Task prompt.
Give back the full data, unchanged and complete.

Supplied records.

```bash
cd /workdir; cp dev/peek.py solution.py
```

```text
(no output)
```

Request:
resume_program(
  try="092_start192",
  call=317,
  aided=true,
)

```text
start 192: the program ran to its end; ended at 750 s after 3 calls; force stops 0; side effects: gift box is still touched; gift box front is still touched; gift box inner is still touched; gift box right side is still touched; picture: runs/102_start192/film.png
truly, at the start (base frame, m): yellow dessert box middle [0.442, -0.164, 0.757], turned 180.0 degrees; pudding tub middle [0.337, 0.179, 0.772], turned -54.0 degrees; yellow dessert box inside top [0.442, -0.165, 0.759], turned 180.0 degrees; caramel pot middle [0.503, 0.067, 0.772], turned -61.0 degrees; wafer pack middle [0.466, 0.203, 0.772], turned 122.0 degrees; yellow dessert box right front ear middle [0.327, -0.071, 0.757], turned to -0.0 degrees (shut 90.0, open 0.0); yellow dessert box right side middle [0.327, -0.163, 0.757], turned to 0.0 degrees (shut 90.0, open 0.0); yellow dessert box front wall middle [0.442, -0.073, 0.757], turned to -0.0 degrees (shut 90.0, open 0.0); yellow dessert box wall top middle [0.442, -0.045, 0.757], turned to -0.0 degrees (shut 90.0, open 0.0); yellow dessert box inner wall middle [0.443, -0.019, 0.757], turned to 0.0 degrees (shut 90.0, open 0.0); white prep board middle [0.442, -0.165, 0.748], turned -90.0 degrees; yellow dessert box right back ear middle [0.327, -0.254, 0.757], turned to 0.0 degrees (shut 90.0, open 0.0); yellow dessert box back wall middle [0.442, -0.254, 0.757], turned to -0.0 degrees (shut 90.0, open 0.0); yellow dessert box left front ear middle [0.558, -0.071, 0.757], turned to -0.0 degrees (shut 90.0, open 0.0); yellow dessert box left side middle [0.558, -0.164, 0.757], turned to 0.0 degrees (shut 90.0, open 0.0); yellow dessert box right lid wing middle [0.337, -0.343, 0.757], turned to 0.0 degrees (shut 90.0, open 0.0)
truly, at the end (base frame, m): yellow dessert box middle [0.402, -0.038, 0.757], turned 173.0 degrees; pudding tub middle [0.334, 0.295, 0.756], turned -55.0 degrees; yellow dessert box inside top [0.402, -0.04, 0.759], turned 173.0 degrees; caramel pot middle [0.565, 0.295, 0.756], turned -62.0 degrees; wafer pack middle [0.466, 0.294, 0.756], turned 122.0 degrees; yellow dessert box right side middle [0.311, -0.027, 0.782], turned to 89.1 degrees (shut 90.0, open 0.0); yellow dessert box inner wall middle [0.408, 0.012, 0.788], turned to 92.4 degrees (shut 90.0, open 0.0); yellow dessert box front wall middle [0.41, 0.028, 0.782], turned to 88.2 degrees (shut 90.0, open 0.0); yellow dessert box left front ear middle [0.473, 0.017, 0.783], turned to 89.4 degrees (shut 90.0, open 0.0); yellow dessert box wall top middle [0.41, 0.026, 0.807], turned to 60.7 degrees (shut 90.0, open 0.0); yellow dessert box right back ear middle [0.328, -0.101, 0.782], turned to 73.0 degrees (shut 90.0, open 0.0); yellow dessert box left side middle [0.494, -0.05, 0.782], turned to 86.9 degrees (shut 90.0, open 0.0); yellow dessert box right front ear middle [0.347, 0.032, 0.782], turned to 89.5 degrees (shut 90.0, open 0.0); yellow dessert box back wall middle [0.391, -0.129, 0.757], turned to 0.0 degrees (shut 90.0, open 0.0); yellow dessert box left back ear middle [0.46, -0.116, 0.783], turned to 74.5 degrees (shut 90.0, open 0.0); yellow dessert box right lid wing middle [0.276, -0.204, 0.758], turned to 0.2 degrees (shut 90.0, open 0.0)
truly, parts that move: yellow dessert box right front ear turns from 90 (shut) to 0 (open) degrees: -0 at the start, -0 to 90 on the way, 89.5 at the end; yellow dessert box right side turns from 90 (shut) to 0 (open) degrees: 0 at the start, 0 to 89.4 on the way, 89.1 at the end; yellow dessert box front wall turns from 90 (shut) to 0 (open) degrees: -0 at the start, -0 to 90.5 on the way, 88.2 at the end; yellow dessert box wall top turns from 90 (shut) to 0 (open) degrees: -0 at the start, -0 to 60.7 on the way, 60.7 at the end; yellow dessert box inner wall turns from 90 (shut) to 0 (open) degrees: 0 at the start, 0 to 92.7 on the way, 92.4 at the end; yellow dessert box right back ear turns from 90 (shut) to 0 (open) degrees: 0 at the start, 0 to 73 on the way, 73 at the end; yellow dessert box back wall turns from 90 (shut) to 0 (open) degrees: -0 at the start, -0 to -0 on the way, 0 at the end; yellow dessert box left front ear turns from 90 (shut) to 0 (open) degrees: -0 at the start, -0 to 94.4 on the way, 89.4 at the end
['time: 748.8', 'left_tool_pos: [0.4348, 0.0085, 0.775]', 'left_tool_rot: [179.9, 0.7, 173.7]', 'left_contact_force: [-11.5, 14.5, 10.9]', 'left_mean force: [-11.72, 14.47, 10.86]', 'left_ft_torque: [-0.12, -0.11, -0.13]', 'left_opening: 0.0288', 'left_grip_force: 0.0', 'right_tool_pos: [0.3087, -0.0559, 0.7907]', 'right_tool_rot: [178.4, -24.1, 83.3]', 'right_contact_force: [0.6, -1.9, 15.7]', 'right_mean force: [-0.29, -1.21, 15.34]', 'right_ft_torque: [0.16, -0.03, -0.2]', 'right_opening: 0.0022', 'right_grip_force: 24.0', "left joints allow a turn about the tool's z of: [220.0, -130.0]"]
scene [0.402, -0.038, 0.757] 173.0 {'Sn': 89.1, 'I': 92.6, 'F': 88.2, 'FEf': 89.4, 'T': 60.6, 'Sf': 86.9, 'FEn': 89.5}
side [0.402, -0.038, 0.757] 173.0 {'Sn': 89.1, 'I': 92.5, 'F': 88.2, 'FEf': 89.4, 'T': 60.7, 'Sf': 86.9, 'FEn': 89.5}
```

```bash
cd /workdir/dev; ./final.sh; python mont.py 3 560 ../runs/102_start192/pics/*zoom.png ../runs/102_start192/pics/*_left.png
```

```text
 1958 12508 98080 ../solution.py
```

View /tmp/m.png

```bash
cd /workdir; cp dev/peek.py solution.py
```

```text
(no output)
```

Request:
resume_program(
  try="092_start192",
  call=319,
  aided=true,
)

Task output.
```bash
cd /workdir; cp dev/peek.py solution.py
```

```text
(no output)
```

Request:
resume_program(
  try="092_start192",
  call=317,
  aided=true,
)

```text
start 192: the program ran to its end; ended at 750 s after 3 calls; force stops 0; side effects: gift box is still touched; gift box front is still touched; gift box inner is still touched; gift box right side is still touched; picture: runs/102_start192/film.png
truly, at the start (base frame, m): yellow dessert box middle [0.442, -0.164, 0.757], turned 180.0 degrees; pudding tub middle [0.337, 0.179, 0.772], turned -54.0 degrees; yellow dessert box inside top [0.442, -0.165, 0.759], turned 180.0 degrees; caramel pot middle [0.503, 0.067, 0.772], turned -61.0 degrees; wafer pack middle [0.466, 0.203, 0.772], turned 122.0 degrees; yellow dessert box right front ear middle [0.327, -0.071, 0.757], turned to -0.0 degrees (shut 90.0, open 0.0); yellow dessert box right side middle [0.327, -0.163, 0.757], turned to 0.0 degrees (shut 90.0, open 0.0); yellow dessert box front wall middle [0.442, -0.073, 0.757], turned to -0.0 degrees (shut 90.0, open 0.0); yellow dessert box wall top middle [0.442, -0.045, 0.757], turned to -0.0 degrees (shut 90.0, open 0.0); yellow dessert box inner wall middle [0.443, -0.019, 0.757], turned to 0.0 degrees (shut 90.0, open 0.0); white prep board middle [0.442, -0.165, 0.748], turned -90.0 degrees; yellow dessert box right back ear middle [0.327, -0.254, 0.757], turned to 0.0 degrees (shut 90.0, open 0.0); yellow dessert box back wall middle [0.442, -0.254, 0.757], turned to -0.0 degrees (shut 90.0, open 0.0); yellow dessert box left front ear middle [0.558, -0.071, 0.757], turned to -0.0 degrees (shut 90.0, open 0.0); yellow dessert box left side middle [0.558, -0.164, 0.757], turned to 0.0 degrees (shut 90.0, open 0.0); yellow dessert box right lid wing middle [0.337, -0.343, 0.757], turned to 0.0 degrees (shut 90.0, open 0.0)
truly, at the end (base frame, m): yellow dessert box middle [0.402, -0.038, 0.757], turned 173.0 degrees; pudding tub middle [0.334, 0.295, 0.756], turned -55.0 degrees; yellow dessert box inside top [0.402, -0.04, 0.759], turned 173.0 degrees; caramel pot middle [0.565, 0.295, 0.756], turned -62.0 degrees; wafer pack middle [0.466, 0.294, 0.756], turned 122.0 degrees; yellow dessert box right side middle [0.311, -0.027, 0.782], turned to 89.1 degrees (shut 90.0, open 0.0); yellow dessert box inner wall middle [0.408, 0.012, 0.788], turned to 92.4 degrees (shut 90.0, open 0.0); yellow dessert box front wall middle [0.41, 0.028, 0.782], turned to 88.2 degrees (shut 90.0, open 0.0); yellow dessert box left front ear middle [0.473, 0.017, 0.783], turned to 89.4 degrees (shut 90.0, open 0.0); yellow dessert box wall top middle [0.41, 0.026, 0.807], turned to 60.7 degrees (shut 90.0, open 0.0); yellow dessert box right back ear middle [0.328, -0.101, 0.782], turned to 73.0 degrees (shut 90.0, open 0.0); yellow dessert box left side middle [0.494, -0.05, 0.782], turned to 86.9 degrees (shut 90.0, open 0.0); yellow dessert box right front ear middle [0.347, 0.032, 0.782], turned to 89.5 degrees (shut 90.0, open 0.0); yellow dessert box back wall middle [0.391, -0.129, 0.757], turned to 0.0 degrees (shut 90.0, open 0.0); yellow dessert box left back ear middle [0.46, -0.116, 0.783], turned to 74.5 degrees (shut 90.0, open 0.0); yellow dessert box right lid wing middle [0.276, -0.204, 0.758], turned to 0.2 degrees (shut 90.0, open 0.0)
truly, parts that move: yellow dessert box right front ear turns from 90 (shut) to 0 (open) degrees: -0 at the start, -0 to 90 on the way, 89.5 at the end; yellow dessert box right side turns from 90 (shut) to 0 (open) degrees: 0 at the start, 0 to 89.4 on the way, 89.1 at the end; yellow dessert box front wall turns from 90 (shut) to 0 (open) degrees: -0 at the start, -0 to 90.5 on the way, 88.2 at the end; yellow dessert box wall top turns from 90 (shut) to 0 (open) degrees: -0 at the start, -0 to 60.7 on the way, 60.7 at the end; yellow dessert box inner wall turns from 90 (shut) to 0 (open) degrees: 0 at the start, 0 to 92.7 on the way, 92.4 at the end; yellow dessert box right back ear turns from 90 (shut) to 0 (open) degrees: 0 at the start, 0 to 73 on the way, 73 at the end; yellow dessert box back wall turns from 90 (shut) to 0 (open) degrees: -0 at the start, -0 to -0 on the way, 0 at the end; yellow dessert box left front ear turns from 90 (shut) to 0 (open) degrees: -0 at the start, -0 to 94.4 on the way, 89.4 at the end
['time: 748.8', 'left_tool_pos: [0.4348, 0.0085, 0.775]', 'left_tool_rot: [179.9, 0.7, 173.7]', 'left_contact_force: [-11.5, 14.5, 10.9]', 'left_mean force: [-11.72, 14.47, 10.86]', 'left_ft_torque: [-0.12, -0.11, -0.13]', 'left_opening: 0.0288', 'left_grip_force: 0.0', 'right_tool_pos: [0.3087, -0.0559, 0.7907]', 'right_tool_rot: [178.4, -24.1, 83.3]', 'right_contact_force: [0.6, -1.9, 15.7]', 'right_mean force: [-0.29, -1.21, 15.34]', 'right_ft_torque: [0.16, -0.03, -0.2]', 'right_opening: 0.0022', 'right_grip_force: 24.0', "left joints allow a turn about the tool's z of: [220.0, -130.0]"]
scene [0.402, -0.038, 0.757] 173.0 {'Sn': 89.1, 'I': 92.6, 'F': 88.2, 'FEf': 89.4, 'T': 60.6, 'Sf': 86.9, 'FEn': 89.5}
side [0.402, -0.038, 0.757] 173.0 {'Sn': 89.1, 'I': 92.5, 'F': 88.2, 'FEf': 89.4, 'T': 60.7, 'Sf': 86.9, 'FEn': 89.5}
```

```bash
cd /workdir/dev; ./final.sh; python mont.py 3 560 ../runs/102_start192/pics/*zoom.png ../runs/102_start192/pics/*_left.png
```

```text
 1958 12508 98080 ../solution.py
```

View /tmp/m.png

```bash
cd /workdir; cp dev/peek.py solution.py
```

```text
(no output)
```

Request:
resume_program(
  try="092_start192",
  call=319,
  aided=true,
)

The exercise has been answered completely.